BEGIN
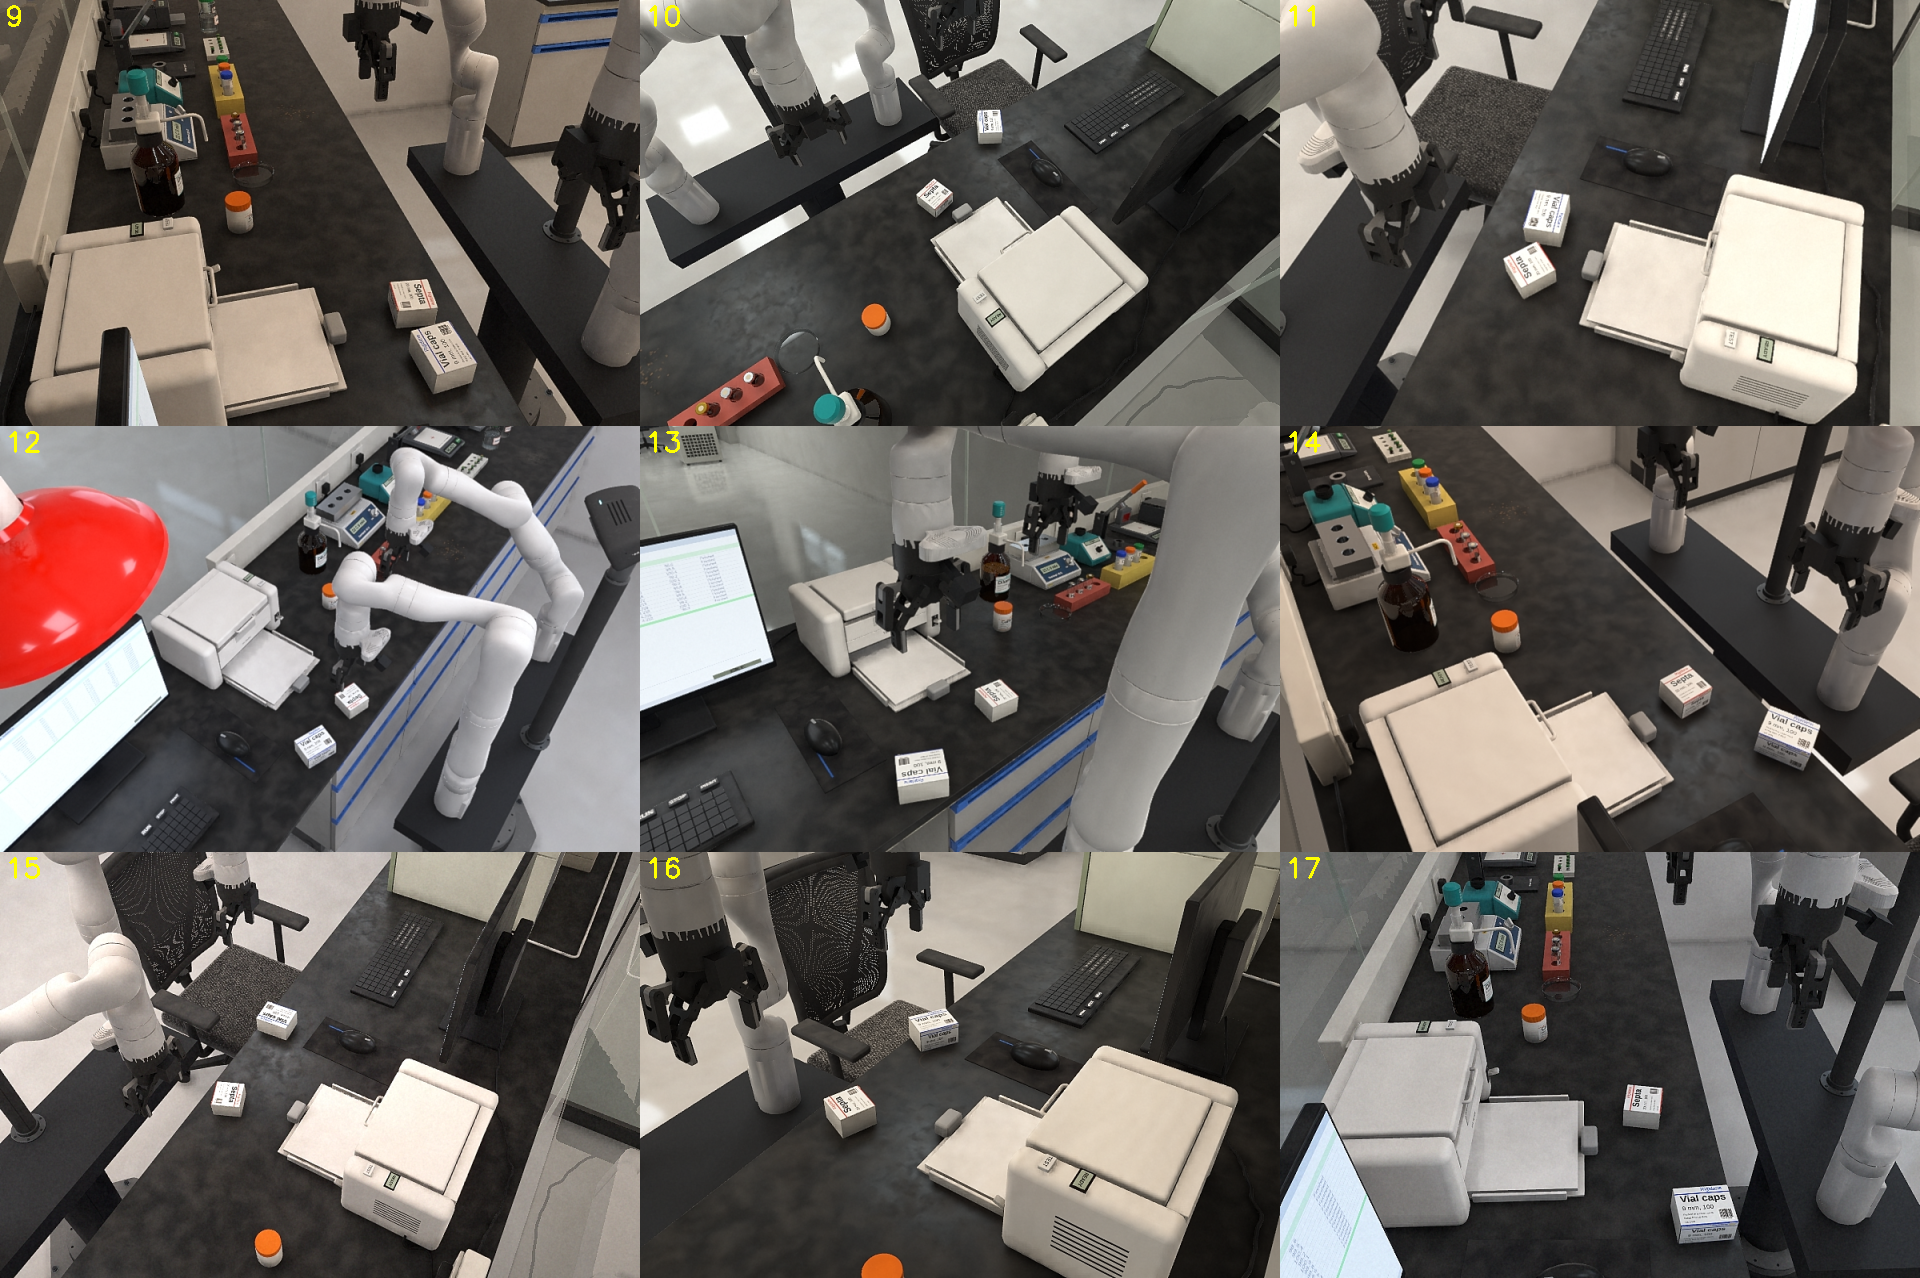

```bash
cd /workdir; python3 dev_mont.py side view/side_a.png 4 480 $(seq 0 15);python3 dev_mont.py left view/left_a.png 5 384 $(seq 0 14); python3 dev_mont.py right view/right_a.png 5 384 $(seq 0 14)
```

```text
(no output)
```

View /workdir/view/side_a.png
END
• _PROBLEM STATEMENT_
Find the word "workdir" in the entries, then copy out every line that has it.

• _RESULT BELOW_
cd /workdir; python3 dev_mont.py side view/side_a.png 4 480 $(seq 0 15);python3 dev_mont.py left view/left_a.png 5 384 $(seq 0 14); python3 dev_mont.py right view/right_a.png 5 384 $(seq 0 14)
View /workdir/view/side_a.png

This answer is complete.